Senza uguaglianza, in una società complessa non c’è futuro, ma conflitto. Non c’è evoluzione e civiltà in una comunità se i membri che la compongono, tutti, nessuno escluso, non migliorano la propria condizione intellettuale. Solo la scuola pubblica può assicurare un simile risultato. E’ scritto su tutti i libri di storia, quelli letti dai nostri ragazzi. Alla signora Gelmini, forse non più fresca di studi, gioverebbe un ripassino.

L’istruzione è l’ingrediente base del benessere sociale, alla scuola non si devono sottrarre risorse, semmai vanno aggiunte, sempre e comunque. Benessere diffuso e opportunità equamente distribuite, questo è lo scopo dello Stato. Integrare, istruire, sostenere chi non ce la fa’; questo è invece il compito della scuola pubblica, che non è certo quello di selezionare con i sette in condotta. Abbiamo un bisogno disperato di tutto questo, i nostri ragazzi l’hanno capito, ma chi ha in mano le redini del loro futuro sembra perseguire altri obiettivi.

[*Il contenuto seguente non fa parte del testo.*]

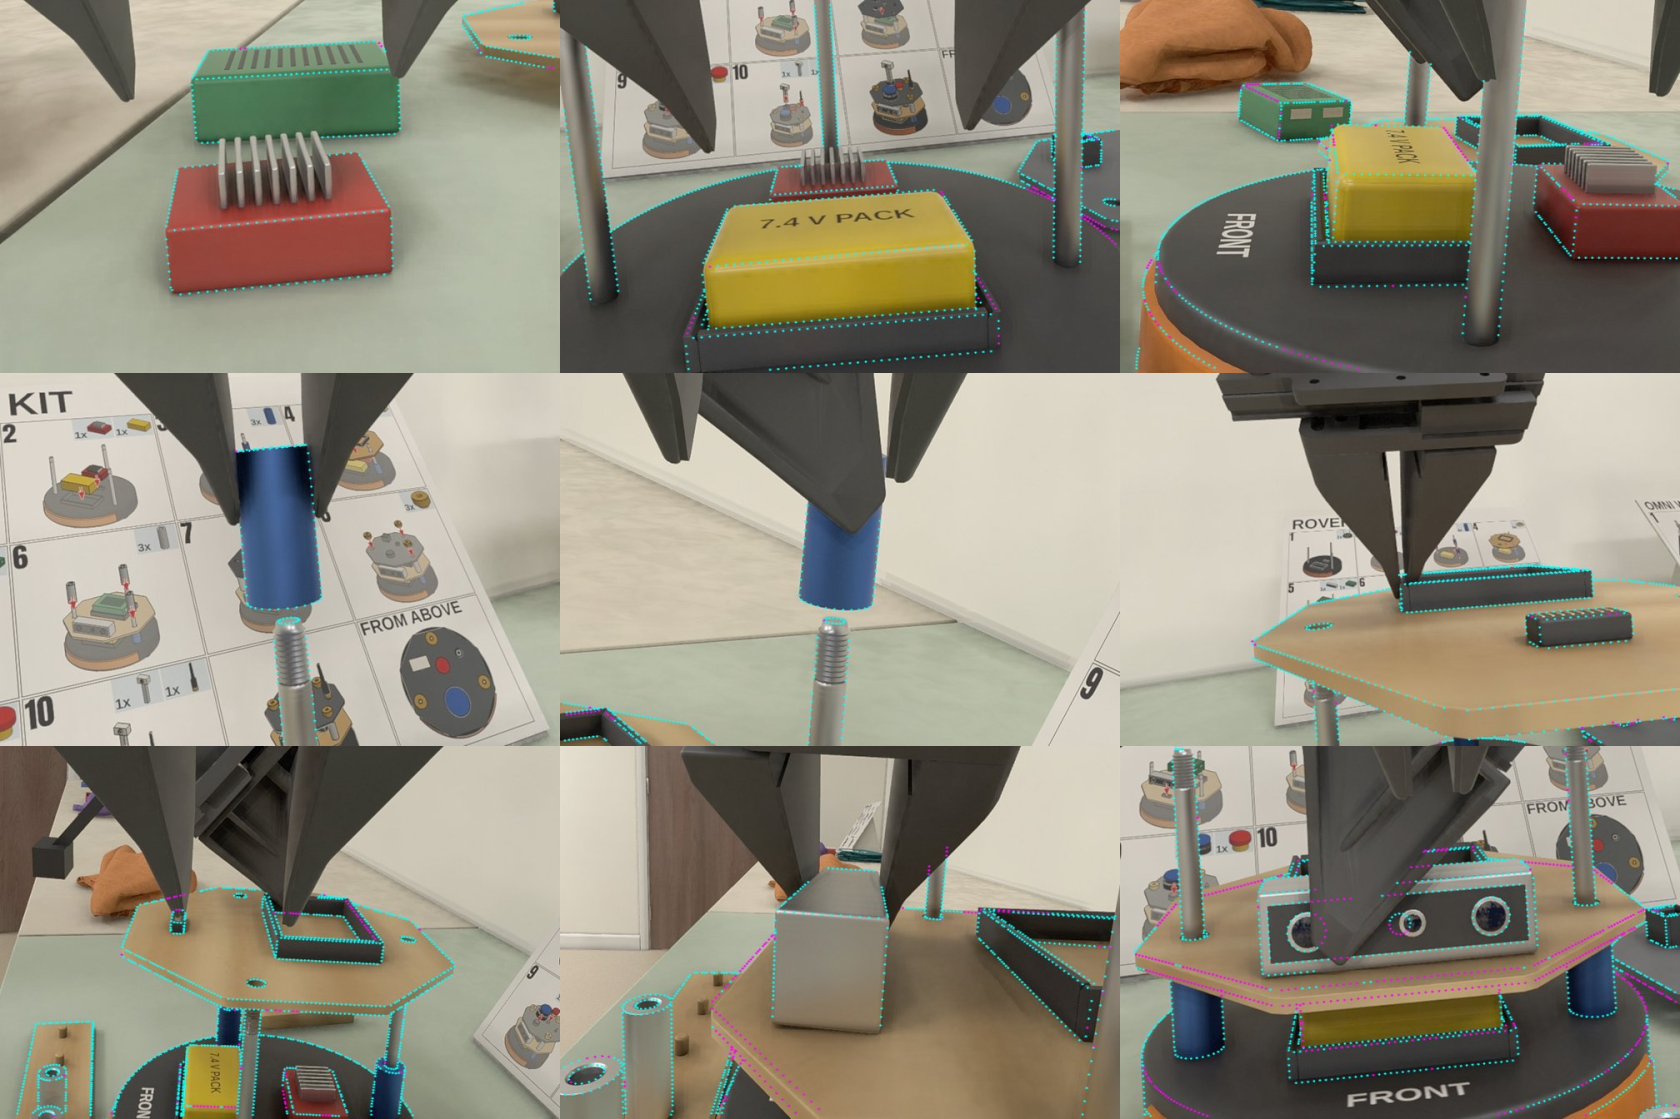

Forse i nostri padri, usciti dall’esperienza del fascismo, della guerra e della Resistenza, seppur da noi stessi contestati, ci guardavano con un senso di ammirazione e compiacimento per quel nostro agire in difesa dei valori universali introdotti dalla Rivoluzione Francese. Ci piace pensarlo.

Oggi come allora, guardiamo i nostri figli difendere ciò che abbiamo di più caro: il sistema di diritti che abbiamo costruito. Spesso critichiamo e mal sopportiamo le loro scelte, ma ora li amiamo e li apprezziamo per questo impegno.

Lasciate che ci culliamo in questa fantasia, in questa similitudine di eventi e di emozioni.